You don't seem to be a happy person, so what makes you think you
are, or would be a good figurehead? What makes you think your opinion is
of value?
"Because it is! It's an incredibly easy question and it's impossible to
give the answer. I don't ring up journalists and plead with them to come
round and speak to me, they want to speak to me. So it's not as if I'm
going door to door. But for years and years I wrote in total anonymity
and so many people thought I was entirely insane, and now that I have a
record contract and I release records and I more or less
say the same things that I've been saying for 10 years anyway it seems to
have kind of legalised my insanity. And it really gives you a
license to be as open as you like, and it will be accepted.
"And I really do want to be an influence. I really do want people to
listen and people to respond because I can't see anybody in popular music
who's saying anything or who's attempting to say anything. I'm not saying
I'm an irreplaceable Messiah on a hilltop or anything but... everybody
seems entirely mute to me."
Just an ugly streak of misery? Or a brother under the skin, sweeping
away the cobwebs of advice agony aunts spin around young people? There is
something in Morrissey's vulnerability, in The Smiths' contemporary sense
of tragedy that an increasingly large audience like or relate to. It is a
million miles from the illiterate unhappiness of country music, singer
songwriter self-pity or post-punk bitterness. It is something delicate,
proud, funny and alive, and it is making The Smiths the new order on the
name-dropping circuit (credibility-wise).
"I think people can recognize the integrity of the group," says Morrissey.
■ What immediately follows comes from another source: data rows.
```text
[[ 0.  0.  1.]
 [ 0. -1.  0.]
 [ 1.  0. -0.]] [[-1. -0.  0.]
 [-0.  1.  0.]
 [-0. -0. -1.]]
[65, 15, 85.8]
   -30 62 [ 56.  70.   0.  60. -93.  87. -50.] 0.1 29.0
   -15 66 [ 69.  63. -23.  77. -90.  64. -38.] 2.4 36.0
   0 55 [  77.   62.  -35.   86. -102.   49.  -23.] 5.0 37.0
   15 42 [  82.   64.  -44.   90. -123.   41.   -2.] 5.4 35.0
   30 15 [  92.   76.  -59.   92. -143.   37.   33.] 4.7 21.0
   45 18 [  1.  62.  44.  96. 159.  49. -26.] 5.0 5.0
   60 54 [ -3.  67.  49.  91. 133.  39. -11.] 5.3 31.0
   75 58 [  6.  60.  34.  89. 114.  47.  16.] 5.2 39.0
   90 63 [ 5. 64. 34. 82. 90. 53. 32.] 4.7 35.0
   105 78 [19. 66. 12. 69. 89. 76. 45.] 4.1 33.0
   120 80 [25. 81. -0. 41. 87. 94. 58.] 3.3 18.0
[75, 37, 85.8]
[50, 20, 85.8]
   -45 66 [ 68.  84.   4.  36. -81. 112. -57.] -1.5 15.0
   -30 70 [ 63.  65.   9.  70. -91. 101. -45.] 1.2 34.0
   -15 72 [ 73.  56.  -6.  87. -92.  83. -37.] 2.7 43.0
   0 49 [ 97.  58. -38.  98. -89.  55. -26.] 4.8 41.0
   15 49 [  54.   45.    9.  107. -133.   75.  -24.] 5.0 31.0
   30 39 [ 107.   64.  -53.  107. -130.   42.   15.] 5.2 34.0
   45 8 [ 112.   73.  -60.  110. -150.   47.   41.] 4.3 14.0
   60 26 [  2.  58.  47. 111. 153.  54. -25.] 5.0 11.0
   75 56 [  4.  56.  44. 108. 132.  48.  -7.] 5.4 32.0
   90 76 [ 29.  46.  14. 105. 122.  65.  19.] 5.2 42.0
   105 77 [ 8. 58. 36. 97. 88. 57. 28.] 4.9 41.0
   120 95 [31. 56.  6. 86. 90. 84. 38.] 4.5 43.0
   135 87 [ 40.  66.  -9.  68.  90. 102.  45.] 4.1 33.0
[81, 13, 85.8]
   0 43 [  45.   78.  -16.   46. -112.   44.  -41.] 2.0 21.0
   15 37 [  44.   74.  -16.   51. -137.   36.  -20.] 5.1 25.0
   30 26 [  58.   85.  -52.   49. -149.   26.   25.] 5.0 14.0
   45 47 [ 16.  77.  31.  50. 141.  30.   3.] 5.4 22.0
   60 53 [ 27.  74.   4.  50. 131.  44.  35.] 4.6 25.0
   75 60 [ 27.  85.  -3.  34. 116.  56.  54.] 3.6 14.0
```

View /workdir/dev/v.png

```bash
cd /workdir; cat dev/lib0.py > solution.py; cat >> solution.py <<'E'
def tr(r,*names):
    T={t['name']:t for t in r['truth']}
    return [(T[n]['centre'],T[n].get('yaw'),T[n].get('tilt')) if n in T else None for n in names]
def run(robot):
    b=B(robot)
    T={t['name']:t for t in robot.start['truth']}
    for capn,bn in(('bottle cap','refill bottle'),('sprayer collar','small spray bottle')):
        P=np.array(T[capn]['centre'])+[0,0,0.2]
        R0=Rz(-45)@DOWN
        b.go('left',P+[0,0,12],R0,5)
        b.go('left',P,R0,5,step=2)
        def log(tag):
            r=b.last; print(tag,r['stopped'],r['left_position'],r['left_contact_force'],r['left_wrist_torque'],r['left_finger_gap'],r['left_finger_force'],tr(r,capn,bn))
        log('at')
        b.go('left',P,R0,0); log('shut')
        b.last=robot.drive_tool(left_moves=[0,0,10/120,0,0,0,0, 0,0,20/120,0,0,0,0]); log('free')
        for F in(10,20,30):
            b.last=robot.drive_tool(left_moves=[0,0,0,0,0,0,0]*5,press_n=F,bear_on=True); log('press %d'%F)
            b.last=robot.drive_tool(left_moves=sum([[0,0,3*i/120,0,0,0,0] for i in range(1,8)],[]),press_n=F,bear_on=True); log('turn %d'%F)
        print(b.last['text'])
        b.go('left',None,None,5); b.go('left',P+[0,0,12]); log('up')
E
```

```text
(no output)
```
"I'm quite determined that we'll never lose it. Not as long as I'm
holding the reins."
Does the integrity come from you? I ask.
"Quite largely," he replies, glancing down to watch the tape recorder wind
on. "Because I am the spokesperson for the group and I am thrust forward
and other group members very rarely give their comments, and when they do
they're much less serious than mine anyway. They don't really share my
lyrical viewpoint. Most of the time they quite like it, but they
certainly don't share it. But I don't mind. I mean there's lots of
things they do that I don't share." He smiles mischeviously. "But we
won't dwell on those seedy aspects of The Smiths. Of which there are
many..."
"I suppose my input is more serious. And much more crucially personal. I
think that at the end of this experience, if or when The Smiths break up,
I feel sure that the other three group members could walk on to something
else, but I don't think I could because I fear this is absolutely
it for me, and my neck is in the noose, almost. The other three
can step back and they can claim disinvolvement. But I
never could.
"I'll risk anything."
His light, uncertain laugh drifts into silence.